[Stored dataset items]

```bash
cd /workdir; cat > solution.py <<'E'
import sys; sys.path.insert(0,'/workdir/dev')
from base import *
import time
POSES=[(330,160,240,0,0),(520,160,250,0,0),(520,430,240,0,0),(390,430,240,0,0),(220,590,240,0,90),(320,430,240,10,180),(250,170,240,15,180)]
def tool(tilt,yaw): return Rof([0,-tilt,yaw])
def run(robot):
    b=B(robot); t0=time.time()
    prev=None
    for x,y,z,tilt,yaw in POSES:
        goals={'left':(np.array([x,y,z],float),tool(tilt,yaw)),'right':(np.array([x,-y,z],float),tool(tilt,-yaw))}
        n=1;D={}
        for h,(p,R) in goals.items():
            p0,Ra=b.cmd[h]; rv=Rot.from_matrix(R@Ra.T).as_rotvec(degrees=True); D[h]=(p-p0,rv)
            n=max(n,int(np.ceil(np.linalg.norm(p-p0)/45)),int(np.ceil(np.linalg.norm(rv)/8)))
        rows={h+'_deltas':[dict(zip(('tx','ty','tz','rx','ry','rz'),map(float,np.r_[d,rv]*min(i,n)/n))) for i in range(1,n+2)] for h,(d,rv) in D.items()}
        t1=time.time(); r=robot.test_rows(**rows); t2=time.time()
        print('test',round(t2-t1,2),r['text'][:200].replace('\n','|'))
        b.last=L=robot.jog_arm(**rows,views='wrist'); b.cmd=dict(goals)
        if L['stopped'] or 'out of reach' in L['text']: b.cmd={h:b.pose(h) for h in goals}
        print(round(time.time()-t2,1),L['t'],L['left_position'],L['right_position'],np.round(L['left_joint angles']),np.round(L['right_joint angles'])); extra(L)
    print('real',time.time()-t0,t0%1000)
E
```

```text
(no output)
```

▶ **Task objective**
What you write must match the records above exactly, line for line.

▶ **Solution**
```bash
cd /workdir; cat > solution.py <<'E'
import sys; sys.path.insert(0,'/workdir/dev')
from base import *
import time
POSES=[(330,160,240,0,0),(520,160,250,0,0),(520,430,240,0,0),(390,430,240,0,0),(220,590,240,0,90),(320,430,240,10,180),(250,170,240,15,180)]
def tool(tilt,yaw): return Rof([0,-tilt,yaw])
def run(robot):
    b=B(robot); t0=time.time()
    prev=None
    for x,y,z,tilt,yaw in POSES:
        goals={'left':(np.array([x,y,z],float),tool(tilt,yaw)),'right':(np.array([x,-y,z],float),tool(tilt,-yaw))}
        n=1;D={}
        for h,(p,R) in goals.items():
            p0,Ra=b.cmd[h]; rv=Rot.from_matrix(R@Ra.T).as_rotvec(degrees=True); D[h]=(p-p0,rv)
            n=max(n,int(np.ceil(np.linalg.norm(p-p0)/45)),int(np.ceil(np.linalg.norm(rv)/8)))
        rows={h+'_deltas':[dict(zip(('tx','ty','tz','rx','ry','rz'),map(float,np.r_[d,rv]*min(i,n)/n))) for i in range(1,n+2)] for h,(d,rv) in D.items()}
        t1=time.time(); r=robot.test_rows(**rows); t2=time.time()
        print('test',round(t2-t1,2),r['text'][:200].replace('\n','|'))
        b.last=L=robot.jog_arm(**rows,views='wrist'); b.cmd=dict(goals)
        if L['stopped'] or 'out of reach' in L['text']: b.cmd={h:b.pose(h) for h in goals}
        print(round(time.time()-t2,1),L['t'],L['left_position'],L['right_position'],np.round(L['left_joint angles']),np.round(L['right_joint angles'])); extra(L)
    print('real',time.time()-t0,t0%1000)
E
```

```text
(no output)
```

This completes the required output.